Carman is an innovator who is never afraid to work new technological advancements into his everyday practices, and “can’t” is not a part of his vocabulary. He was one of the first pioneers to fertilize at the time of planting (seedlings) back in 1998, and he stuck with this program when others were not yet on board. On-going research still continues today to validate his convictions demonstrating not only improved stand establishment, but positive benefits to the enhancement of the timber supply. The fertilization of his stands continues to be monitored for education and research, with research trials dating as far back as 2003.
Carman has been a mentor and coach for Foresters, Foresters-in-training and other resource professionals. Challenging professionals to strive to be better, Carman is known for being candid to offer his opinion and advice, while remaining mindful of upholding the collective code of ethics representing the forestry profession.
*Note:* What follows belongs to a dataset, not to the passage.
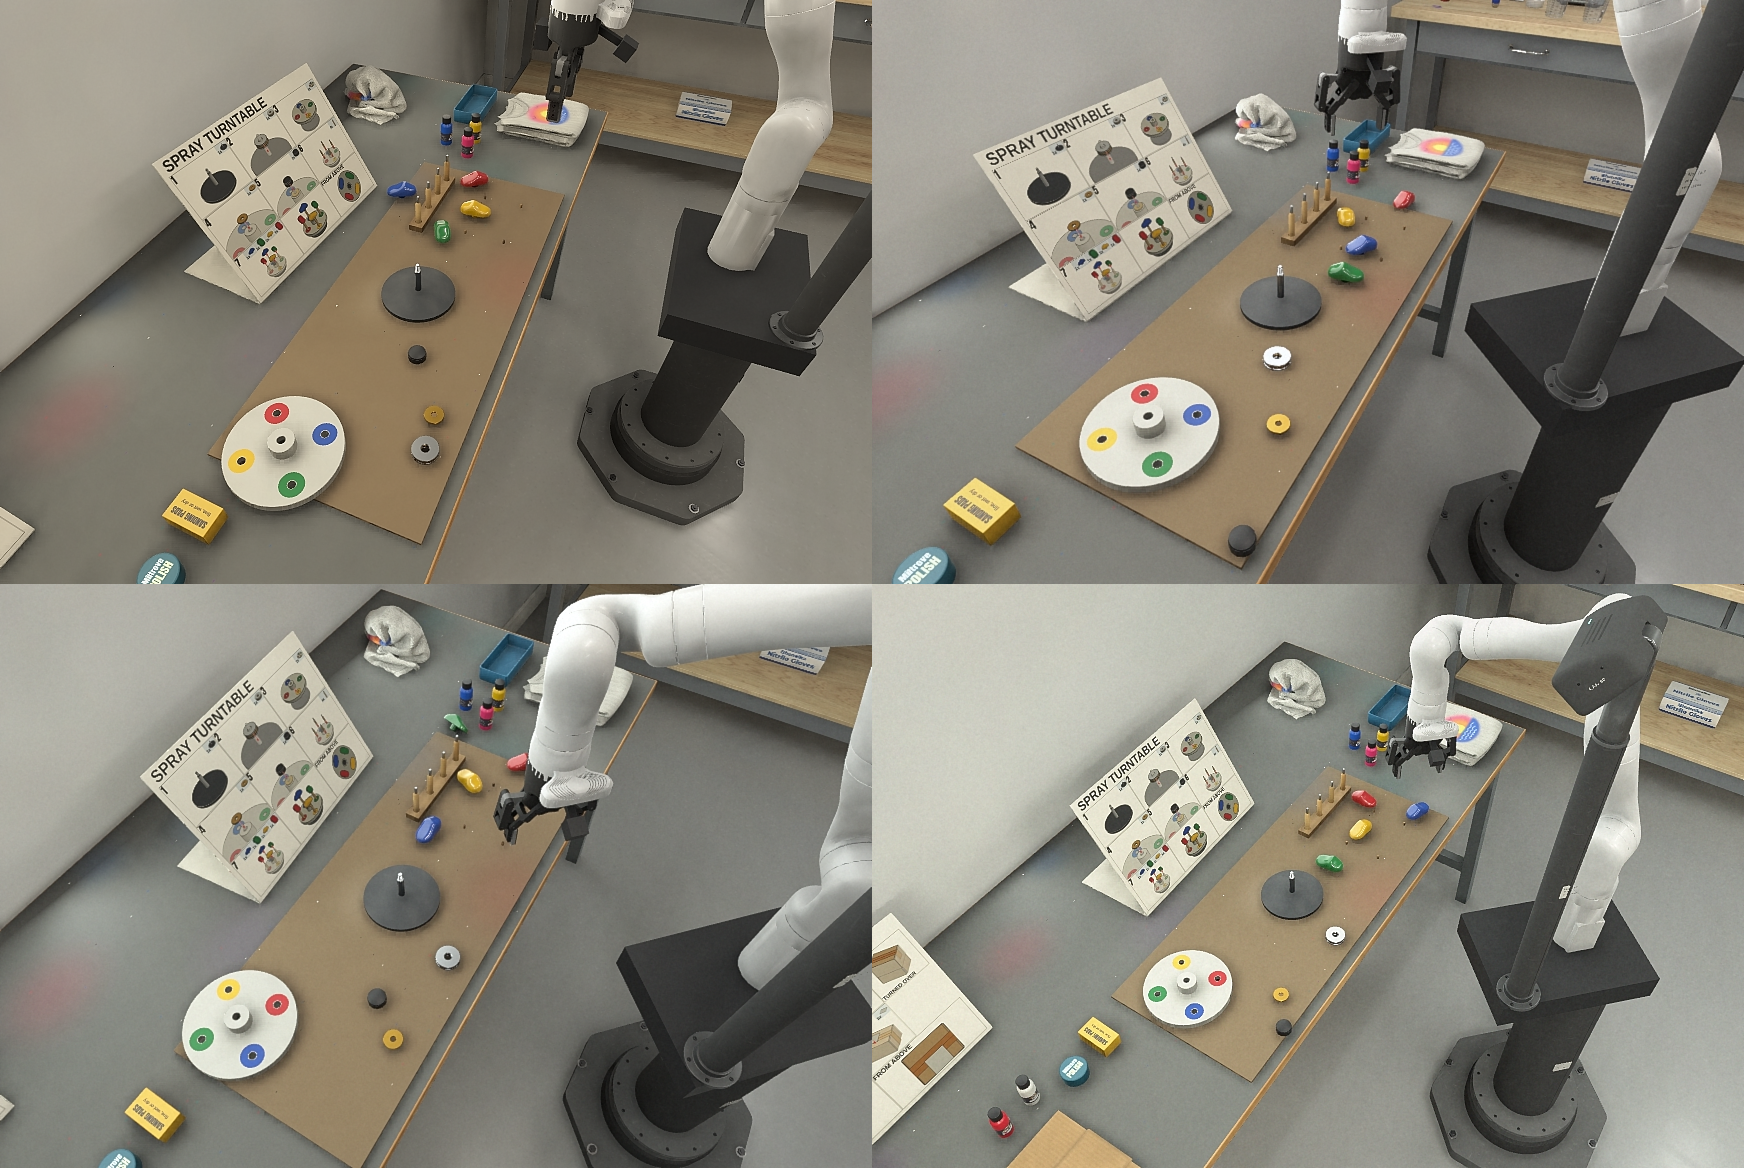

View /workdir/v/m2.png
The scope of Carman’s contributions remain focal at the community and regional levels in the North Thompson showcasing his woodlot (both challenges and successes) illustrating his dedication to innovative reforestation.
Carman was recognized as Barriere Citizen of the Year in 2010, and was a recipient of Queen Elizabeth II’s Diamond Jubilee Medal in 2012 which honoured significant contributions by Canadians.
At the time that the ABCFP Distinguished Forest Professional Award was first presented in 1970, Carman and his brother Ted had built a successful sawmill in Barriere, B.C. which is still in full operation today; and now his post retirement playground is on Woodlot 1596 where he received a Forest Stewardship Regional Award of Distinction for the Woodlot in 2001.
Now at the young age of 82, Carman still has the passion for teaching grade 3 and grade 8 students about trees, growing sites and Dendrology, all while snowshoeing through Barriere Forks Park.
Carman’s nomination for the Distinguished Forest Professional award (spearheaded by Toby Jeffreys, RPF and supported by other RPF’s) stated, “In making this nomination we considered the caliber of past recipients, and Carman, in our opinion, remains an influential ‘boots on the ground’ Forester. His forestry roots have stood the test of time with his father, Gilbert, establishing a cedar pole business in the North Thompson in the 1920’s, and his brother Harry Smith, who instructed at the UBC Faculty of Forestry, and his two sons, Bob Smith (General Manager SPF Sales for Canfor), and Greg Smith, RPF (president of Gilbert Smith Forest Products Ltd) who both continue to pursue Forestry with the same passion as their father. We believe Carman is very deserving of this award as he has tirelessly advocated for Forest Practices and advancements to the profession and Association.”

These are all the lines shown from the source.